Good for your sister, you should be really proud of her for going to college, supporting her children on her own and really trying to make a difference for them.

Agree she should be more careful with criticising others though. Perhaps try to have a kindly word with her. But also try to stop your family making fun of her for trying to improve herself, that's not big either.

What's your situation? You're very astute.

hatwoman · 06/11/2006 23:11

this is a piss take if ever I've seen one. a piss take out of us methinks. not a very good one though because we're not that likely to fight about it - cos we're such a bunch of "posh" anti-junk food reading to kids types (I exclude smart clothes - everyone knows that really "posh" kids look scruffy cos their parents only do one wash a week cos too much washing is bad for the environment).

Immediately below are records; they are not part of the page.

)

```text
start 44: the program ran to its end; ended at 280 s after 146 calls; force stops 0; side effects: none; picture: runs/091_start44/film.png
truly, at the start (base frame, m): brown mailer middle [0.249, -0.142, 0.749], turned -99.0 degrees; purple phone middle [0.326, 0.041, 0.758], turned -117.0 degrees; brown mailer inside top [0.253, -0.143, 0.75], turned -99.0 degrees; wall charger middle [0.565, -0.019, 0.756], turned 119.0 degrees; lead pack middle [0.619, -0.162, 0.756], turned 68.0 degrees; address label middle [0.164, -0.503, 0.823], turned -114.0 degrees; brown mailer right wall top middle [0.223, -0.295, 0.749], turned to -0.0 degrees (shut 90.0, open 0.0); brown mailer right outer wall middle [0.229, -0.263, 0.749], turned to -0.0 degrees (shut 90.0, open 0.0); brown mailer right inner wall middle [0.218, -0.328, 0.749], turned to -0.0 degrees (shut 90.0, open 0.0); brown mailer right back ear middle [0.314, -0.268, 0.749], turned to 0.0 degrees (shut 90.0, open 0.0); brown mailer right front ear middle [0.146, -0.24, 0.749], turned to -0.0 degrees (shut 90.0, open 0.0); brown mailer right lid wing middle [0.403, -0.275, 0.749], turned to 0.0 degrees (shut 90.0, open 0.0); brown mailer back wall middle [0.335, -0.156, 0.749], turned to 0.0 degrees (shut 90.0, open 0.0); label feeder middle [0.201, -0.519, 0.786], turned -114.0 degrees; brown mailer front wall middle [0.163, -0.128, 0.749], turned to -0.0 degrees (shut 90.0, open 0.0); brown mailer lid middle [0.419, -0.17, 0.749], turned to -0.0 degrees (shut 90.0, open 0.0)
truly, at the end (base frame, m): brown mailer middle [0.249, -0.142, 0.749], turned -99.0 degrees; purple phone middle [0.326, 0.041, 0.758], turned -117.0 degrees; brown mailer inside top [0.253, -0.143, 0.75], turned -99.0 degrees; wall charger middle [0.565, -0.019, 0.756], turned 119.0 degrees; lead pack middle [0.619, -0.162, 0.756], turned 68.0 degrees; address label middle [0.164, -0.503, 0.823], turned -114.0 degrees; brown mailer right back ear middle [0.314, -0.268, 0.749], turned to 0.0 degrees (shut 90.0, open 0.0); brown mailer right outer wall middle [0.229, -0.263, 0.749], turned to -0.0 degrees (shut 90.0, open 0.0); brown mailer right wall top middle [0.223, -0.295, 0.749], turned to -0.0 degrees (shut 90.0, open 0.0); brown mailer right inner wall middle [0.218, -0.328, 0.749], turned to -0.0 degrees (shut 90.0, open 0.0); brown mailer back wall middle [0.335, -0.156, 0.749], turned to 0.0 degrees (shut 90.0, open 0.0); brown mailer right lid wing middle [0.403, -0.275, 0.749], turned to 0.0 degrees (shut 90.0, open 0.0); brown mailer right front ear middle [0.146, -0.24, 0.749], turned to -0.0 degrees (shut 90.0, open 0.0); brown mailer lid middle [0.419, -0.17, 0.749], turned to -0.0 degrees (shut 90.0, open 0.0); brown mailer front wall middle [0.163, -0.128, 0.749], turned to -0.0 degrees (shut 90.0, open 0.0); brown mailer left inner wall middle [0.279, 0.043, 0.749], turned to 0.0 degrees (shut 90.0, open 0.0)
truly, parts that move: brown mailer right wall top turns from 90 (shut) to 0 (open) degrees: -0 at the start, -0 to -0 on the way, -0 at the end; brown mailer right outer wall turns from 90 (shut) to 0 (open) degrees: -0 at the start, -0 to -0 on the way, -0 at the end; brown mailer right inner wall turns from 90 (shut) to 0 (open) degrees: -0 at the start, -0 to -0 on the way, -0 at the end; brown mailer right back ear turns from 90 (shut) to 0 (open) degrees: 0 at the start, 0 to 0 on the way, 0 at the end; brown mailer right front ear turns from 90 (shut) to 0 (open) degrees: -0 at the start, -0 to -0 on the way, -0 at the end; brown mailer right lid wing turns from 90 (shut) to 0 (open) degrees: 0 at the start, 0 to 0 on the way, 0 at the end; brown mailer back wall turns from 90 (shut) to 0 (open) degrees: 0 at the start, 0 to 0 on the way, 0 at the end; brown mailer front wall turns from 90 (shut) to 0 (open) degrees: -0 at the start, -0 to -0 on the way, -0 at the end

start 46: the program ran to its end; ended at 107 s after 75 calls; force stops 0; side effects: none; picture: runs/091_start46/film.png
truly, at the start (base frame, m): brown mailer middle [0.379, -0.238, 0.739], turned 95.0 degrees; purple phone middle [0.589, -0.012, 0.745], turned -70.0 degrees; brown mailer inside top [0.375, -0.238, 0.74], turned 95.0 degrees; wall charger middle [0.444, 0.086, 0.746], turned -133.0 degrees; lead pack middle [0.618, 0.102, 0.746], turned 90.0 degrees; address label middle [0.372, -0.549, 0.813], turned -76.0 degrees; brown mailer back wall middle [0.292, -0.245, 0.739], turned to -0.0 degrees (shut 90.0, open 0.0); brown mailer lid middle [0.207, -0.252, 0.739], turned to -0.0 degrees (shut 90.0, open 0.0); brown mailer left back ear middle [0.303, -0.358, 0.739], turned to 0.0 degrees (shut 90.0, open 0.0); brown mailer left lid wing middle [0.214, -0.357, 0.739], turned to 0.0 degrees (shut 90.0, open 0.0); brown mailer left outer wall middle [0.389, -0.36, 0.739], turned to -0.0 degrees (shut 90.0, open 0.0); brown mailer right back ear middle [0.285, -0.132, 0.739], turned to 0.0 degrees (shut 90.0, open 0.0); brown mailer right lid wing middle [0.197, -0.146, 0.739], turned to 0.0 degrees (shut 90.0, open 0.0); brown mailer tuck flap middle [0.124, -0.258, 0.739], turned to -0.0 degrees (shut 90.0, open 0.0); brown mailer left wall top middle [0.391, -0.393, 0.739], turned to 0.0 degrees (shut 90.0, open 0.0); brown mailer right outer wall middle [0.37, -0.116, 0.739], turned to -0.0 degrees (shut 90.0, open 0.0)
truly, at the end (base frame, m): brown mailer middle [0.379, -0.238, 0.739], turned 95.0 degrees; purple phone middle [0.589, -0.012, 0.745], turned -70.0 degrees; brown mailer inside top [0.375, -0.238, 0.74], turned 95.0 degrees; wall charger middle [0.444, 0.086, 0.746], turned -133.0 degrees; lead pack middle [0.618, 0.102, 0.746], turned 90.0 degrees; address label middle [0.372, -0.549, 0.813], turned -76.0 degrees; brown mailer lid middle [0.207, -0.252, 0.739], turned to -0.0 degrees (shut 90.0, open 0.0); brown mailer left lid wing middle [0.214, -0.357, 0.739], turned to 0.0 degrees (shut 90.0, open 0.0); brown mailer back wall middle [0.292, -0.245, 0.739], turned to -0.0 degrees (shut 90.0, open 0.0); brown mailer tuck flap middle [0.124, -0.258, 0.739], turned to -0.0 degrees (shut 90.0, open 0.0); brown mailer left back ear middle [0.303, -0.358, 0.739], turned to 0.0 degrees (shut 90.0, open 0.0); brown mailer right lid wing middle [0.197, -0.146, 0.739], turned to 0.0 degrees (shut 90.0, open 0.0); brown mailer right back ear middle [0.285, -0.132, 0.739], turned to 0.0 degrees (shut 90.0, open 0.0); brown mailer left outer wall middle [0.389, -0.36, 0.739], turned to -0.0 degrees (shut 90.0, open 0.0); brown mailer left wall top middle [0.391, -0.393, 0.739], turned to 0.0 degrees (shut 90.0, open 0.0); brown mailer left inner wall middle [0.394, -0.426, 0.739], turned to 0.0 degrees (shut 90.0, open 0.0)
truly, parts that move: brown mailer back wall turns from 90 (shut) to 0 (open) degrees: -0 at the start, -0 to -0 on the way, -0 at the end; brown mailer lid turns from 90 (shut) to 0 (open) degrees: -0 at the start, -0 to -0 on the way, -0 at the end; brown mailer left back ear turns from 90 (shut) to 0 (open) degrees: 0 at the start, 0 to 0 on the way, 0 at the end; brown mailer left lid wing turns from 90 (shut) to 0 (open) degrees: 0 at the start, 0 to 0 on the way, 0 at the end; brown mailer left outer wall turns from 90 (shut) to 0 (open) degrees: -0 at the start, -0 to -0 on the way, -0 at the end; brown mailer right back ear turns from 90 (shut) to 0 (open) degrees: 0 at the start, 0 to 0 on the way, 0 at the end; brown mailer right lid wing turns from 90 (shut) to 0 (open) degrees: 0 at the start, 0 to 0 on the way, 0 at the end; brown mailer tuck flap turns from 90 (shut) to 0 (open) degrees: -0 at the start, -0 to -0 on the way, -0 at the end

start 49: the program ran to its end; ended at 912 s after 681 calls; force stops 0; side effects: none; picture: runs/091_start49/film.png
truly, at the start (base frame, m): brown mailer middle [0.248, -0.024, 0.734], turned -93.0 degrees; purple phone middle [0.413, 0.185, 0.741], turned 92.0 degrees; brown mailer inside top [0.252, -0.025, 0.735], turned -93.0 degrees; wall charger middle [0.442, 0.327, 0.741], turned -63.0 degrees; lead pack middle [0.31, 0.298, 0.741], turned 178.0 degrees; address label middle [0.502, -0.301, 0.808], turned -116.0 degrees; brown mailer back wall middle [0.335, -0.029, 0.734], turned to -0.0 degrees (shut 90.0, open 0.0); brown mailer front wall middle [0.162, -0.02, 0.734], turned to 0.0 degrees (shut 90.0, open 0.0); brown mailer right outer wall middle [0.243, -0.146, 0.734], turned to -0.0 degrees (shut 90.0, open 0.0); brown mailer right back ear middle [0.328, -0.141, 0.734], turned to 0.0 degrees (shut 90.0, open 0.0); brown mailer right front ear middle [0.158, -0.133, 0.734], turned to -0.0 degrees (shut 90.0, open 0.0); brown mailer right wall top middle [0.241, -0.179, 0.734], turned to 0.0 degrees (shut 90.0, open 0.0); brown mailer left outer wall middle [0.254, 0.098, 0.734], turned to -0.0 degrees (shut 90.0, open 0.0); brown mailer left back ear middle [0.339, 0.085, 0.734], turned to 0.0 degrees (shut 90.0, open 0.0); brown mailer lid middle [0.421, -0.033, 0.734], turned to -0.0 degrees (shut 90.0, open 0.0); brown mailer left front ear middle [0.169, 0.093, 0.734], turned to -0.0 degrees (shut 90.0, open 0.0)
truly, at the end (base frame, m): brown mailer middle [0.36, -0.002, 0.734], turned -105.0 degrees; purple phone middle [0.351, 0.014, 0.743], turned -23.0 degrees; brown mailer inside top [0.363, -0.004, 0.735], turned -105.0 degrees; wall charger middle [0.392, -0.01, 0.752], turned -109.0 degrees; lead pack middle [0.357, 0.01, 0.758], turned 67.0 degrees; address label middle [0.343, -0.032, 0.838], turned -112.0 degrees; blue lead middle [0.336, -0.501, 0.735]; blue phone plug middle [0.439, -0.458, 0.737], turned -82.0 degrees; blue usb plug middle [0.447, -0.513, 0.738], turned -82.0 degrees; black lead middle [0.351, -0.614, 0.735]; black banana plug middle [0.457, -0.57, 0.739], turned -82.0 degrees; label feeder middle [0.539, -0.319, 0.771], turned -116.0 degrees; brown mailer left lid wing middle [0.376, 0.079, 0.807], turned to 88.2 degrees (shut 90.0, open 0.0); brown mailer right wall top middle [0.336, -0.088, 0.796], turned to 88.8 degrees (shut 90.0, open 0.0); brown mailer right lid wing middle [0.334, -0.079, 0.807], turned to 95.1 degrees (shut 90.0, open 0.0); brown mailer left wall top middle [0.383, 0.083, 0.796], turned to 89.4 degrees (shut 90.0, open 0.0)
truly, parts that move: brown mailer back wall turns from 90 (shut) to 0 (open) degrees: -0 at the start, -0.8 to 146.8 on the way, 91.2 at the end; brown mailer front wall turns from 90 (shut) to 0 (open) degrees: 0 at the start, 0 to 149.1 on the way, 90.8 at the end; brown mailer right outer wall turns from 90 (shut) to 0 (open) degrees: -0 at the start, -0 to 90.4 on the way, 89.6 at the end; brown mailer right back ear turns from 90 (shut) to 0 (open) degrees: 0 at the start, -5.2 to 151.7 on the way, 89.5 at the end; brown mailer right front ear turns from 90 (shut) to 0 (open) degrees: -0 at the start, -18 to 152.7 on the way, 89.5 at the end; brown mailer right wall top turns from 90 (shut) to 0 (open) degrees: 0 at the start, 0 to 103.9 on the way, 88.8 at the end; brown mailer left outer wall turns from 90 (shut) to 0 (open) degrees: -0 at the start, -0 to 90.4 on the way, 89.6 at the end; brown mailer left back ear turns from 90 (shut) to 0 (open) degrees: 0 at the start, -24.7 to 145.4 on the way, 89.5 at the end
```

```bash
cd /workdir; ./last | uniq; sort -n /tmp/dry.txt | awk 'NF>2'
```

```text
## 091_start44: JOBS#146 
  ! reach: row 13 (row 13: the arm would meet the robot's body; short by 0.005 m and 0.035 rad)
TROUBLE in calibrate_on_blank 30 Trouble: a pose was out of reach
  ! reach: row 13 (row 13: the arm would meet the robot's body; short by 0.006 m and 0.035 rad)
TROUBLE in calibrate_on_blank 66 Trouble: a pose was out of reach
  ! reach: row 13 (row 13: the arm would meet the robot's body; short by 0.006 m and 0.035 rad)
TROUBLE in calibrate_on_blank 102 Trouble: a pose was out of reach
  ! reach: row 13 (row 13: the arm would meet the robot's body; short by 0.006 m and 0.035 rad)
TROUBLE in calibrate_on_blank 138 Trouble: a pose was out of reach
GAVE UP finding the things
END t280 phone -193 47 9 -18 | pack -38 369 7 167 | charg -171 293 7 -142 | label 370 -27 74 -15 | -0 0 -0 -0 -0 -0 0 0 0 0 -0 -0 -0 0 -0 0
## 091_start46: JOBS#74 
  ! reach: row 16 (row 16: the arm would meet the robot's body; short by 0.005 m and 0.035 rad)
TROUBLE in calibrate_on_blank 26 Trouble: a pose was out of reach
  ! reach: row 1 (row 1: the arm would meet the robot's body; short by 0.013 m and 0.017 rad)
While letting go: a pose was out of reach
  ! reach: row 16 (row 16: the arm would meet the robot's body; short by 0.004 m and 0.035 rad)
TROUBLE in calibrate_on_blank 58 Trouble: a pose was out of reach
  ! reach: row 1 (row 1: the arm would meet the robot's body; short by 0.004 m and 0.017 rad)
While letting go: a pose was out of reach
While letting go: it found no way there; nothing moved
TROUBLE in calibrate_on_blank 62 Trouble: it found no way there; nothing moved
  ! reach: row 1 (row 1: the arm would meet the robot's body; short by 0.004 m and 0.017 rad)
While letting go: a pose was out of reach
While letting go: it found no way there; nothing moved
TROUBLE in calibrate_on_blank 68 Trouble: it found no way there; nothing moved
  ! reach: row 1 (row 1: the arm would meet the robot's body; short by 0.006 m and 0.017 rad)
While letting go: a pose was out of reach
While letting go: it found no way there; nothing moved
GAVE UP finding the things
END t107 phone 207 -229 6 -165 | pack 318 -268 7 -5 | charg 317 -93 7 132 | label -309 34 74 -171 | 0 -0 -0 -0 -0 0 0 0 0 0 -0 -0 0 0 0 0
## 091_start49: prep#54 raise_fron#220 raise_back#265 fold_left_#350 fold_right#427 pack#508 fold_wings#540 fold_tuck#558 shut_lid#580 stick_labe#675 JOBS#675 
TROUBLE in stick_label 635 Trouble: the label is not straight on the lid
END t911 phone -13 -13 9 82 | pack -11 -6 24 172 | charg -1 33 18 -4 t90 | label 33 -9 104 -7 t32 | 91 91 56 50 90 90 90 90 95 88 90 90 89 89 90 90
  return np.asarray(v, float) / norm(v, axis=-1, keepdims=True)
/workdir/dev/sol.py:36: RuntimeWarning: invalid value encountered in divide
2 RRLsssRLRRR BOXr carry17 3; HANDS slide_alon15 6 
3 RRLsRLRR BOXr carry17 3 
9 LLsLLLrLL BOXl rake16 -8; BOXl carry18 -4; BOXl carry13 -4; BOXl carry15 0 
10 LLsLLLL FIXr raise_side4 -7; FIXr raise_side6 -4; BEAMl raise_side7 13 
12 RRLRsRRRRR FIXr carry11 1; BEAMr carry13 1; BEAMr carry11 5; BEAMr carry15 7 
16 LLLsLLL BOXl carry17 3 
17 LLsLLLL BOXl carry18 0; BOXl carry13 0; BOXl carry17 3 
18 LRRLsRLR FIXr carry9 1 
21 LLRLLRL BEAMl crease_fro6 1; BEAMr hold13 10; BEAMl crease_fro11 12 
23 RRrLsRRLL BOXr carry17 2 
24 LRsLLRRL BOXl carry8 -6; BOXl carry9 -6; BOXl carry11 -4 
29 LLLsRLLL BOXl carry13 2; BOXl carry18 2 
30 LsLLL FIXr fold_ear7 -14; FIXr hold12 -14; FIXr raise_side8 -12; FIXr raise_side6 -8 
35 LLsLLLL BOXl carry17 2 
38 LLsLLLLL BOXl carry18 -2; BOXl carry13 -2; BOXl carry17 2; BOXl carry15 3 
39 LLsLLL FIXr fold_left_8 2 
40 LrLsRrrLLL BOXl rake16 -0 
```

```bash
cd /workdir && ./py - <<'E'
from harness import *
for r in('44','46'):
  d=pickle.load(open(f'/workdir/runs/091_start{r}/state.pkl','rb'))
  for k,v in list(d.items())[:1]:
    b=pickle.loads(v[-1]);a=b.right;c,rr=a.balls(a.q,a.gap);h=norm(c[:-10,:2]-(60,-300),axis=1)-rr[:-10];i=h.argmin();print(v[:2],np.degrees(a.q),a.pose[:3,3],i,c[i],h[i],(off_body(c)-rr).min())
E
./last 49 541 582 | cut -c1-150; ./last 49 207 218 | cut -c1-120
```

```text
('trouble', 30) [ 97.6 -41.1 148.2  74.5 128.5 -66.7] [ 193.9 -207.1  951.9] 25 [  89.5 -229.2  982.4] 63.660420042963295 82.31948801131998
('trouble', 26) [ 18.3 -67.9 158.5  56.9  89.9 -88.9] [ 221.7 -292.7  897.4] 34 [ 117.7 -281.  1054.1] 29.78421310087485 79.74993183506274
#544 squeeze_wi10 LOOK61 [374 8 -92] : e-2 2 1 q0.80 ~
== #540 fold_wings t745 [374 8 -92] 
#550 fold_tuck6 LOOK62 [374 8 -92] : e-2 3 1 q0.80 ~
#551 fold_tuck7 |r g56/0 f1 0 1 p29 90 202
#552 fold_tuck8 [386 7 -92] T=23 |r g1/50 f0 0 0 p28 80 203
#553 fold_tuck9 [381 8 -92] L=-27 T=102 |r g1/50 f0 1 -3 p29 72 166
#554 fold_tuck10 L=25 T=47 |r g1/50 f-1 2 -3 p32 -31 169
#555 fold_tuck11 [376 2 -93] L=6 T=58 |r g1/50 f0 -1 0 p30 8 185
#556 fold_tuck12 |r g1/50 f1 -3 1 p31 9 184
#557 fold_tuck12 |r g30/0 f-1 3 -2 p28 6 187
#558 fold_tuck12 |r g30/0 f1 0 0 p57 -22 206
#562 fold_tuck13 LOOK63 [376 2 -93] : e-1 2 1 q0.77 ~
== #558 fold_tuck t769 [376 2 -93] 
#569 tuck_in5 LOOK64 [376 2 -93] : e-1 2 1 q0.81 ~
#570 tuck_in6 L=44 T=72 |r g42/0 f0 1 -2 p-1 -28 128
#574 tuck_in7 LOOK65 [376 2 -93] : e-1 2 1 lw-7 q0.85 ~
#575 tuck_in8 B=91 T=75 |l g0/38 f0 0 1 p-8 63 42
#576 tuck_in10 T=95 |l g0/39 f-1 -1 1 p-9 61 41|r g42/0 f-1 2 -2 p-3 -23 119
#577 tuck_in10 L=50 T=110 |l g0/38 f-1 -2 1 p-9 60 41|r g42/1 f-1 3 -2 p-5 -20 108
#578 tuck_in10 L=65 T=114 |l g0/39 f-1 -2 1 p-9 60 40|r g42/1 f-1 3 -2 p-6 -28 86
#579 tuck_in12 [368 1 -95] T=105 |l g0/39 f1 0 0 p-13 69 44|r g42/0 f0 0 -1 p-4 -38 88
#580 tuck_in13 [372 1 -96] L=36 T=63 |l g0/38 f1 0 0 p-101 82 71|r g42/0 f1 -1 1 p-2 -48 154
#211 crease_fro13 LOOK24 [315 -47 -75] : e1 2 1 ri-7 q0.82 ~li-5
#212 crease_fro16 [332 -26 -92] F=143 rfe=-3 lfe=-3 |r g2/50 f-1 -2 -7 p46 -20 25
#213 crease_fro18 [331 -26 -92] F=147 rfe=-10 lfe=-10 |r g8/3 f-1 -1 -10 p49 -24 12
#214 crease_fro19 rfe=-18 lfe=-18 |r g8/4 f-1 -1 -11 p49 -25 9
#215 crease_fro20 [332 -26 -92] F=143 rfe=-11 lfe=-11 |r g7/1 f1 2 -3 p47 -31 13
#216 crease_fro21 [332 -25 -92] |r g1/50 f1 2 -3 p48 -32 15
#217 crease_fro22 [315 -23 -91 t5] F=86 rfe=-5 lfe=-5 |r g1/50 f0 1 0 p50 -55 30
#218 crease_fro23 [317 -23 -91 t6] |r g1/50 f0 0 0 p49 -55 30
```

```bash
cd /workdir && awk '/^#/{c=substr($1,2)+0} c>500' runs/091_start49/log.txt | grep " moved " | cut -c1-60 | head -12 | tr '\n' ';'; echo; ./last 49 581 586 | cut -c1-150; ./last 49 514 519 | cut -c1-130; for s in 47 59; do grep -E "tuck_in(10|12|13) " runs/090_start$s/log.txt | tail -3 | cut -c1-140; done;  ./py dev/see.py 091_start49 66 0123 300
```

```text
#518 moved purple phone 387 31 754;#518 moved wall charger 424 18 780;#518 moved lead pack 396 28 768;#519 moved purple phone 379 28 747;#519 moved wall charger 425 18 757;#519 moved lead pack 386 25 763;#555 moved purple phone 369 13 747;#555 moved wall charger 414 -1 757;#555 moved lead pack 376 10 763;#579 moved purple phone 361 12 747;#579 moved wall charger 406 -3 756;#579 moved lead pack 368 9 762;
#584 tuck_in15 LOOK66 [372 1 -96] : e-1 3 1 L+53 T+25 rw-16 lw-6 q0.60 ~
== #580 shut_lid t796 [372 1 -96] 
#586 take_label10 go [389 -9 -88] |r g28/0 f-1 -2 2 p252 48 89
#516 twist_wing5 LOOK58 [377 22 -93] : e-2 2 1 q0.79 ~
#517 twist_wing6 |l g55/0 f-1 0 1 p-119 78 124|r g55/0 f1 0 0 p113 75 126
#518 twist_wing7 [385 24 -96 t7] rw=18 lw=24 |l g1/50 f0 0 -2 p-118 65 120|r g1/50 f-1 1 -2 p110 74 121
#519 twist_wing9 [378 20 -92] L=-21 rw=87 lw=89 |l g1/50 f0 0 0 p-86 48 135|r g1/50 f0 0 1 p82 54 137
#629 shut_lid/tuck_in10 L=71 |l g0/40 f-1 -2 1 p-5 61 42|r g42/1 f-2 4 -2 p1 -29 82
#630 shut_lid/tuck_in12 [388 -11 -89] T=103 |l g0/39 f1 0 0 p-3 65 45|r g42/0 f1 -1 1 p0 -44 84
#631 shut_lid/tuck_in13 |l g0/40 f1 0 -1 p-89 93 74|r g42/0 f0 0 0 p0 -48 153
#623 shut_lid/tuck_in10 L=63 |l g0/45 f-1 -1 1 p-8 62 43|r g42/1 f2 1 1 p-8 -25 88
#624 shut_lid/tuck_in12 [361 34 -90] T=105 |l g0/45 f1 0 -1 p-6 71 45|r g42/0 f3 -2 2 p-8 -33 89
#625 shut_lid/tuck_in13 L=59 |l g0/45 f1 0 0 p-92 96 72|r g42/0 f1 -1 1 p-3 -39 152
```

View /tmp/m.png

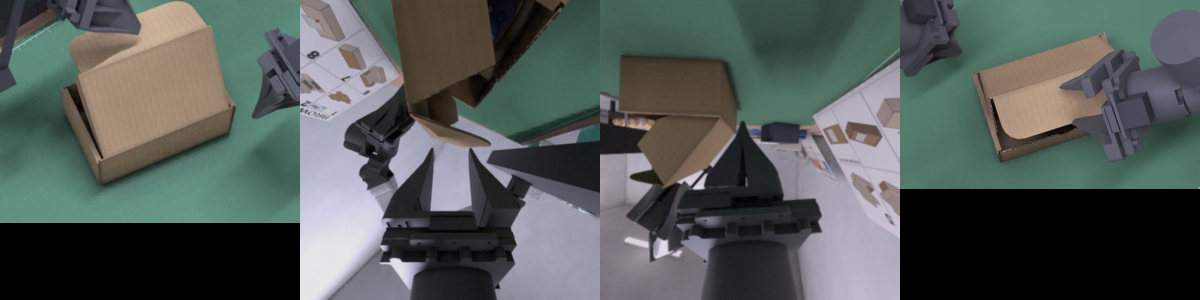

fortyplus · 06/11/2006 23:20

I am a snob - but it's got nothing to do with looking down at people who live on council estates, single parents, how people speak, etc. I don't have a problem if people send their children to school in dirty clothes - though mine always have shiny (black) shoes!

In my view it's what goes on in people's heads that counts.

I can't stand people who let their kids run riot, swear in the street, drop litter etc. Worst of all are the ones who have a cr*p life themselves and resent it when someone else tries to do better.

Anyone who works hard to mke a better life for their children is great in my opinion and deserves support from their family.

Your sister hasn't gone about this the best way - she is alienating those she loves - but she could certainly do with support and respect, not ridicule.